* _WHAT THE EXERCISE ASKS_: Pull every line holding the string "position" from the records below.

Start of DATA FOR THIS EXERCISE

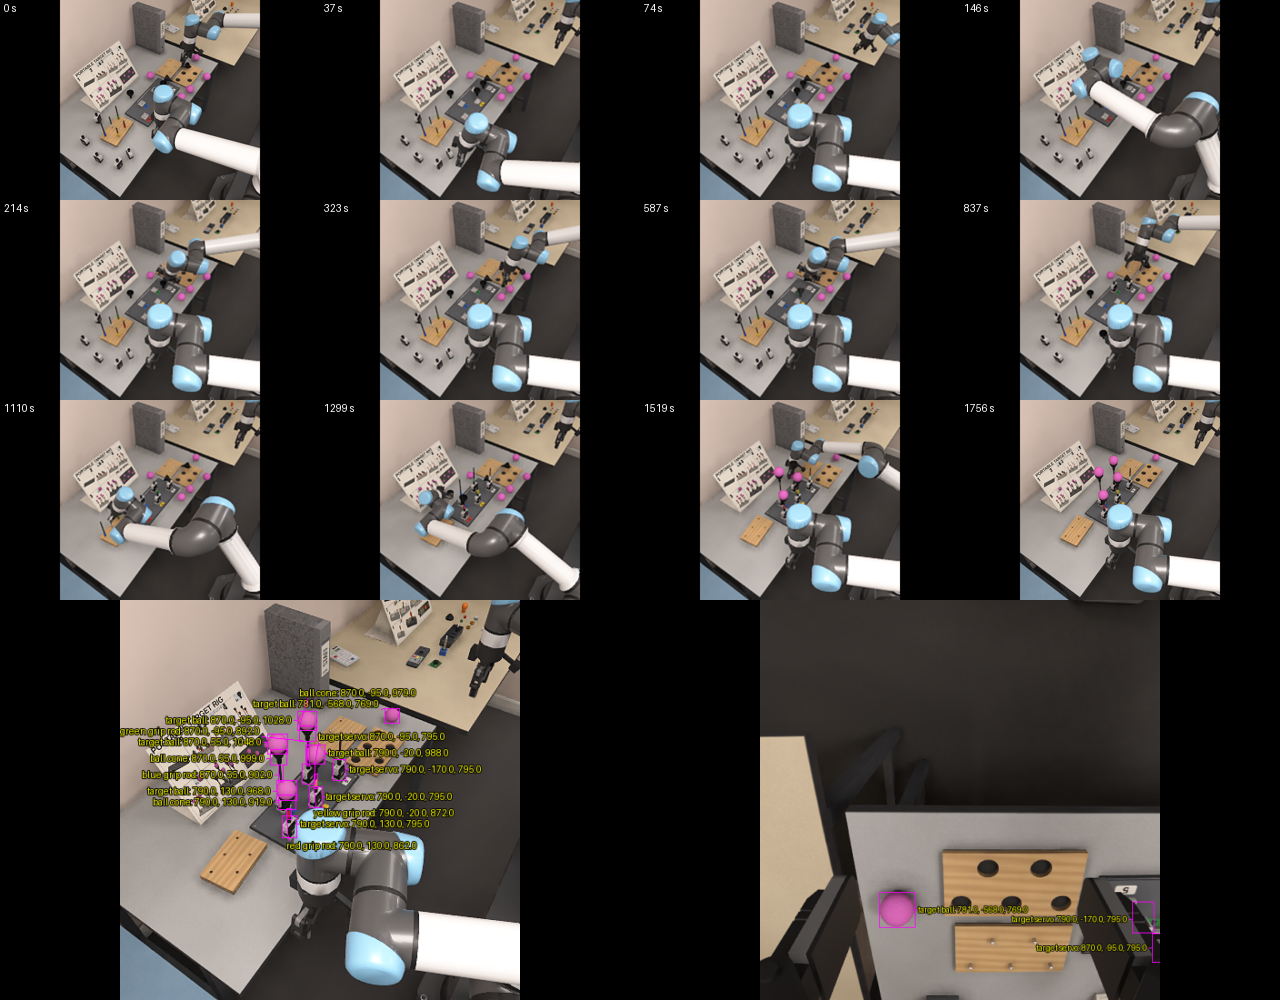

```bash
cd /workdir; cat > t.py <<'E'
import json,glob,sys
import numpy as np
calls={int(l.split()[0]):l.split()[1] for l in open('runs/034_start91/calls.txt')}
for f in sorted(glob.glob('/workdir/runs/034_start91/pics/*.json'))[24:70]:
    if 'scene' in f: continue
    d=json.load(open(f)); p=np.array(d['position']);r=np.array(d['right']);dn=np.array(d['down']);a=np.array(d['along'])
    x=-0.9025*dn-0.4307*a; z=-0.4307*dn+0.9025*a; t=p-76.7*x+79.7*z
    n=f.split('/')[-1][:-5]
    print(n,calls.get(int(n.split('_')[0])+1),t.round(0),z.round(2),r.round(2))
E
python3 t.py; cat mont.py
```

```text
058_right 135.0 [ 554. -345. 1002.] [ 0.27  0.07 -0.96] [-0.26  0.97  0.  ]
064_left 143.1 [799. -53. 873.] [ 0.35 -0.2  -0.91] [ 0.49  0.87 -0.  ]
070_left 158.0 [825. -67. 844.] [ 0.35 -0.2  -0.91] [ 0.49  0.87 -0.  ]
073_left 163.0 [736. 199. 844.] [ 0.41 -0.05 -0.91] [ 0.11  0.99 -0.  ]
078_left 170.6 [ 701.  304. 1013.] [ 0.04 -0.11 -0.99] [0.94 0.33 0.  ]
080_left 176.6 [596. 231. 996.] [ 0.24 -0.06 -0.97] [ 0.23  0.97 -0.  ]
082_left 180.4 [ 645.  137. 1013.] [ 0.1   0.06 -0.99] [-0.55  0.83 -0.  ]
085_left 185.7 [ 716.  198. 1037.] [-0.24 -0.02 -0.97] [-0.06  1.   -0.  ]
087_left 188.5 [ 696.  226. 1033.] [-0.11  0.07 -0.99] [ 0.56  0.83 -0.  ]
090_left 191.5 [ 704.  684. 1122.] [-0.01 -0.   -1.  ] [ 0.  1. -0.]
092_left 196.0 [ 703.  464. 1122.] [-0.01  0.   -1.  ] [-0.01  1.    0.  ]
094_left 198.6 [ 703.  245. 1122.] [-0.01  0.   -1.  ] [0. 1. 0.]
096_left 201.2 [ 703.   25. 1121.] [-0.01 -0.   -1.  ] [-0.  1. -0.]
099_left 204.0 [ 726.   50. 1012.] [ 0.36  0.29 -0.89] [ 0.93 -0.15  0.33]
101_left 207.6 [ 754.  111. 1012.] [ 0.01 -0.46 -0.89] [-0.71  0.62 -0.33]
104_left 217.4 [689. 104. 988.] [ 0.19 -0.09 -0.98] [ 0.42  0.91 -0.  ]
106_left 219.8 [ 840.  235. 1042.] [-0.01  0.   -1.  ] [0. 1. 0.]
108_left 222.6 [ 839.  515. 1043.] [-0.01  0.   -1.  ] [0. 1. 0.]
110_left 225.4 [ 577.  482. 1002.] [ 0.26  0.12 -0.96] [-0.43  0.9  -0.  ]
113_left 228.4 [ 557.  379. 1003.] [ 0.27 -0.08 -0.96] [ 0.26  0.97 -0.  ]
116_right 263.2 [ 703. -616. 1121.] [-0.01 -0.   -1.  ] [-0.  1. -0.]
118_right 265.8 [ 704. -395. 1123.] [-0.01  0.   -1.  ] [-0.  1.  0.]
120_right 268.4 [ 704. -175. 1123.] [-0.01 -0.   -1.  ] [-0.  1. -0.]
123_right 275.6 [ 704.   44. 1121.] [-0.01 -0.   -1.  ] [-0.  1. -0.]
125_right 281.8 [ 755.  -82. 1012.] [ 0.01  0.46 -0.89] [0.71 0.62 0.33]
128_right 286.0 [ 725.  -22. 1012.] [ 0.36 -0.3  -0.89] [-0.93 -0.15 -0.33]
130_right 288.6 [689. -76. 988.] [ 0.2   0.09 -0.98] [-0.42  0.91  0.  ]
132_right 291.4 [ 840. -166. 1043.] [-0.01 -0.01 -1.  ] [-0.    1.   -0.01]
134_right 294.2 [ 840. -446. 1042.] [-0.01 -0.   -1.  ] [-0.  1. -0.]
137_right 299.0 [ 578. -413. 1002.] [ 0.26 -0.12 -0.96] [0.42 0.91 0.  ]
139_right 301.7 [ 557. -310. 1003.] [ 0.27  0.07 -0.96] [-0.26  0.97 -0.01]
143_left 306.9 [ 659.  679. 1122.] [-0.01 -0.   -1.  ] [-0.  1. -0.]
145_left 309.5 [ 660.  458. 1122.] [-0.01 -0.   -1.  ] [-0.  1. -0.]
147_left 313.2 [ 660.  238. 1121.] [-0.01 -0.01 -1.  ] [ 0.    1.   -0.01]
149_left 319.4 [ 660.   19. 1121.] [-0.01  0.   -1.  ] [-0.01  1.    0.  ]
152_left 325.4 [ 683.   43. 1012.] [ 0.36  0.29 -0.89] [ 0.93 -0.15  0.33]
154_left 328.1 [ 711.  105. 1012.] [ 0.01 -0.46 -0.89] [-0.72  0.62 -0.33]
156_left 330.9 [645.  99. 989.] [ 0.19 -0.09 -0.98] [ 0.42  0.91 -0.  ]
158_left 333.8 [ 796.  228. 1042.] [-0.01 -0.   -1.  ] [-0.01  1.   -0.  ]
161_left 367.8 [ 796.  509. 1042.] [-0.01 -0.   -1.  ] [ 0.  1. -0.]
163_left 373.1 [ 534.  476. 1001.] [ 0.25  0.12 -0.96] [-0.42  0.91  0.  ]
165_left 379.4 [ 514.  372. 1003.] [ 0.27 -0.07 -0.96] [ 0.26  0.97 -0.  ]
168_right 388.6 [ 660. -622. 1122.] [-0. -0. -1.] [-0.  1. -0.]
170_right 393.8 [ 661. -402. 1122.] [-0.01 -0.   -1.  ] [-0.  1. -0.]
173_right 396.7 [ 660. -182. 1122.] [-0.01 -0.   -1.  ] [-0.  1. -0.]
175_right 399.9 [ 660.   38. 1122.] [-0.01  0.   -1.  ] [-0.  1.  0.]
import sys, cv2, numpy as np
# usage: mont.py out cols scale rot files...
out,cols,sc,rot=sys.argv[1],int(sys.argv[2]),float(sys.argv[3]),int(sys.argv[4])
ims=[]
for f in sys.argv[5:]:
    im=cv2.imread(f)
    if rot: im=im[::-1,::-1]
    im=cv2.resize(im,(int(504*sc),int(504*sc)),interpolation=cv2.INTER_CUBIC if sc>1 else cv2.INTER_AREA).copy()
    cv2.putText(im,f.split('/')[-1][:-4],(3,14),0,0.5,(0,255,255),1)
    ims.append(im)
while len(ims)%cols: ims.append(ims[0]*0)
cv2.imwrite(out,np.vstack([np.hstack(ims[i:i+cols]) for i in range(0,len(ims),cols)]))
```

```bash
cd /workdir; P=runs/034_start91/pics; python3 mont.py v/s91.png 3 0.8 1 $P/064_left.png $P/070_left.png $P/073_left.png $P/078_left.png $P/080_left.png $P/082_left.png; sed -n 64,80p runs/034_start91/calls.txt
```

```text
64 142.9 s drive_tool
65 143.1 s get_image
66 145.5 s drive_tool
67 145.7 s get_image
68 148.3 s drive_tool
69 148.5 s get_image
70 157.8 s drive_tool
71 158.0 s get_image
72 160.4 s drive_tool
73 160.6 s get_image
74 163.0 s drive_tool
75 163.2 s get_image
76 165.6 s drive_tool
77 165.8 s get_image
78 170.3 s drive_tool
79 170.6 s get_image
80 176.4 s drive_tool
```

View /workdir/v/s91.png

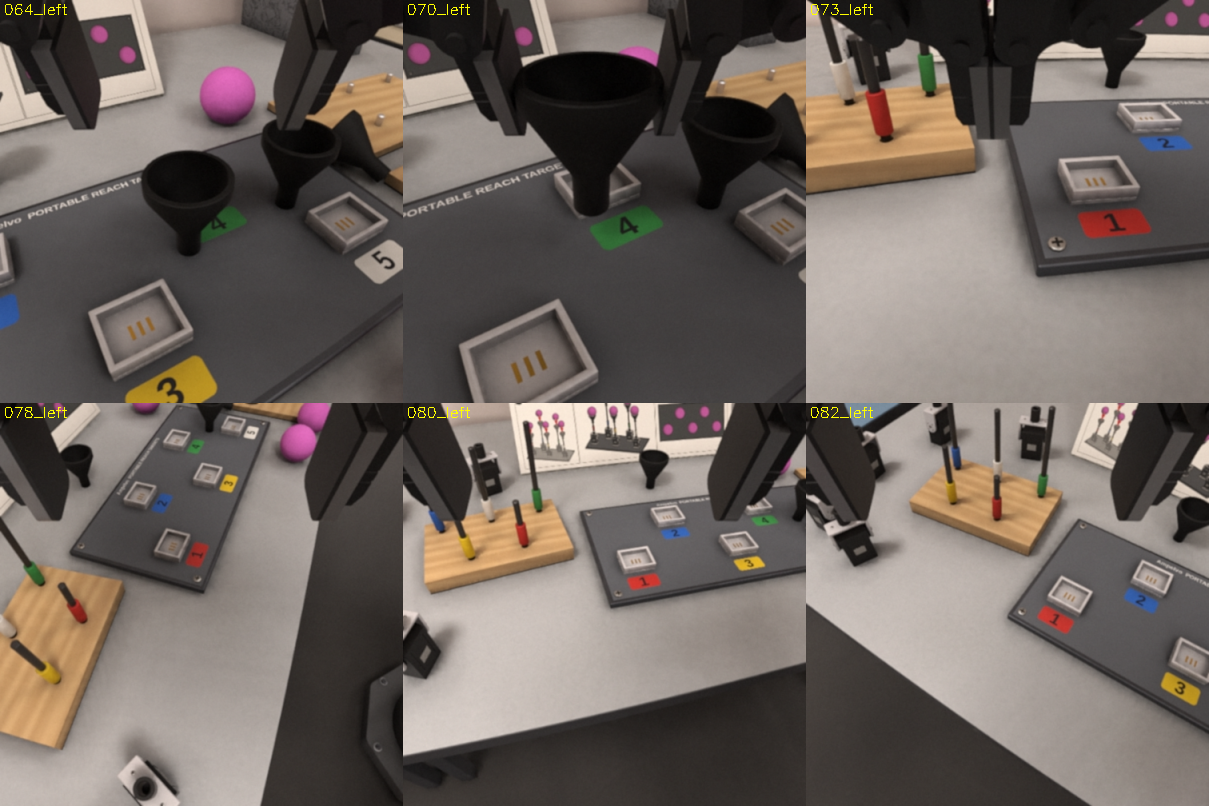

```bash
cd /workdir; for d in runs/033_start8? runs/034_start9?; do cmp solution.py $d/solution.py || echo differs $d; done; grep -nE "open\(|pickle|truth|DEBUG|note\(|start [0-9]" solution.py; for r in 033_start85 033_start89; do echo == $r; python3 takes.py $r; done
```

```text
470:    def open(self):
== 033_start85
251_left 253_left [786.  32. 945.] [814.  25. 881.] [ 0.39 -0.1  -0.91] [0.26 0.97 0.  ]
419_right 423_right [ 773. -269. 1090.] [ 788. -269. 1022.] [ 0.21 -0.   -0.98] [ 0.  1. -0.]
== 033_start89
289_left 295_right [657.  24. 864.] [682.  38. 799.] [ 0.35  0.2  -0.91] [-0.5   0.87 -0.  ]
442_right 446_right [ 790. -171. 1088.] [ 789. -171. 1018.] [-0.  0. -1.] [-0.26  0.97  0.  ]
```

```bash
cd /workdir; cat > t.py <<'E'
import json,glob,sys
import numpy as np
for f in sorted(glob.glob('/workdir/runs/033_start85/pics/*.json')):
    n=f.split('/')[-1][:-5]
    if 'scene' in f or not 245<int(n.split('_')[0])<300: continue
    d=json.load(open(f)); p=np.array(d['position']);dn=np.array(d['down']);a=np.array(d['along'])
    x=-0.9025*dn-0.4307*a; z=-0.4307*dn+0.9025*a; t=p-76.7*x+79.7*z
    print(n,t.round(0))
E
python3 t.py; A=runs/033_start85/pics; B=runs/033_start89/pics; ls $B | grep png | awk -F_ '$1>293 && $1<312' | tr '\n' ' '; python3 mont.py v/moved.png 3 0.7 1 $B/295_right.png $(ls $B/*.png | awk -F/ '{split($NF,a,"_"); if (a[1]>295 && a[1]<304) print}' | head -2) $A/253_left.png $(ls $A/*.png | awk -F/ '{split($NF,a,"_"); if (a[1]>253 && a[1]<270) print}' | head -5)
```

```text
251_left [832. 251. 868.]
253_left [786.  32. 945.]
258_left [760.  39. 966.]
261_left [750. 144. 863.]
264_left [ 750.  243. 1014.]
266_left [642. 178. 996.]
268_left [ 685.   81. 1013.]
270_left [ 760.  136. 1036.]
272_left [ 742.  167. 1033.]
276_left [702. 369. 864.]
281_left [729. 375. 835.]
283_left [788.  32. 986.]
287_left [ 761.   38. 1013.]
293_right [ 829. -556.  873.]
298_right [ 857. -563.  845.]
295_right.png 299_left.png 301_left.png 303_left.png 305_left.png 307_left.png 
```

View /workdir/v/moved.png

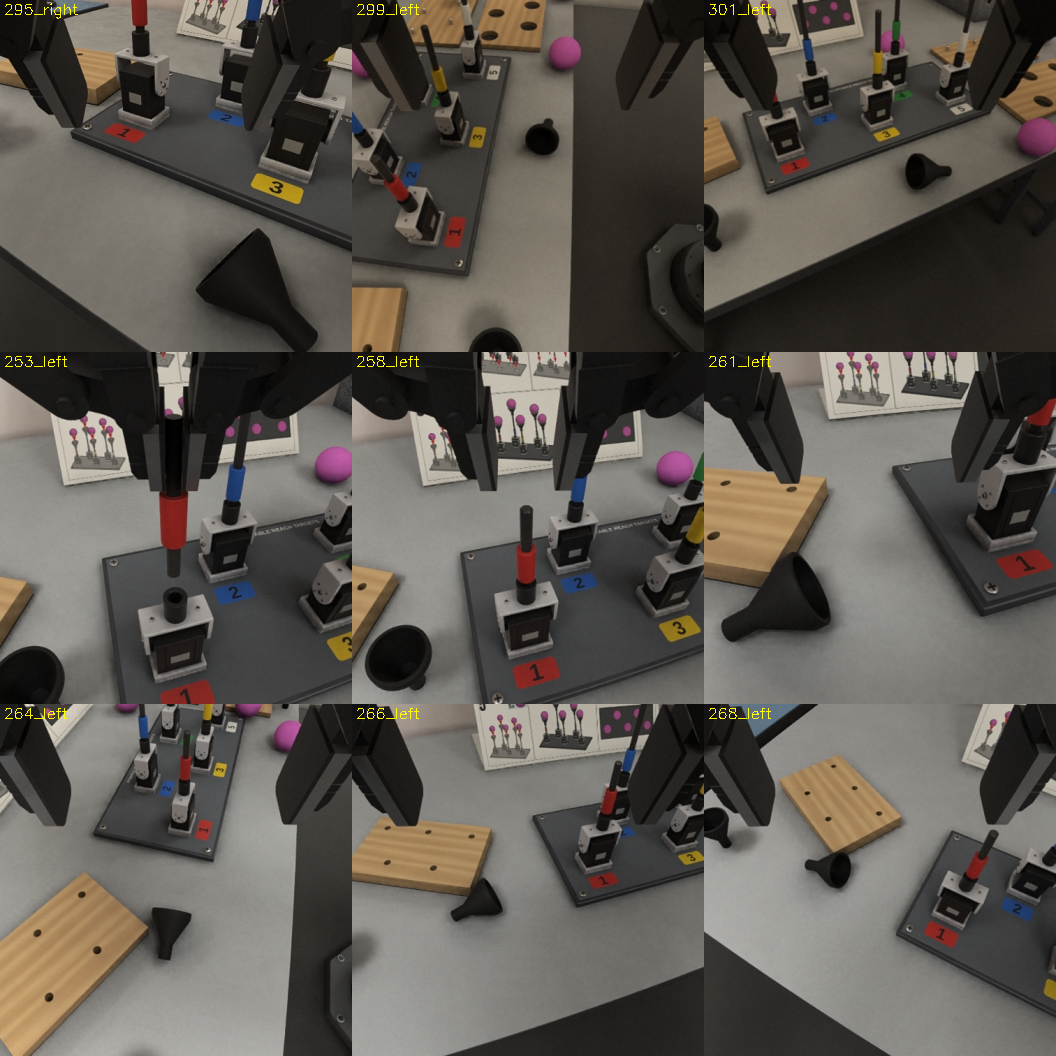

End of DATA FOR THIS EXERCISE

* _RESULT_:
    d=json.load(open(f)); p=np.array(d['position']);r=np.array(d['right']);dn=np.array(d['down']);a=np.array(d['along'])
    d=json.load(open(f)); p=np.array(d['position']);dn=np.array(d['down']);a=np.array(d['along'])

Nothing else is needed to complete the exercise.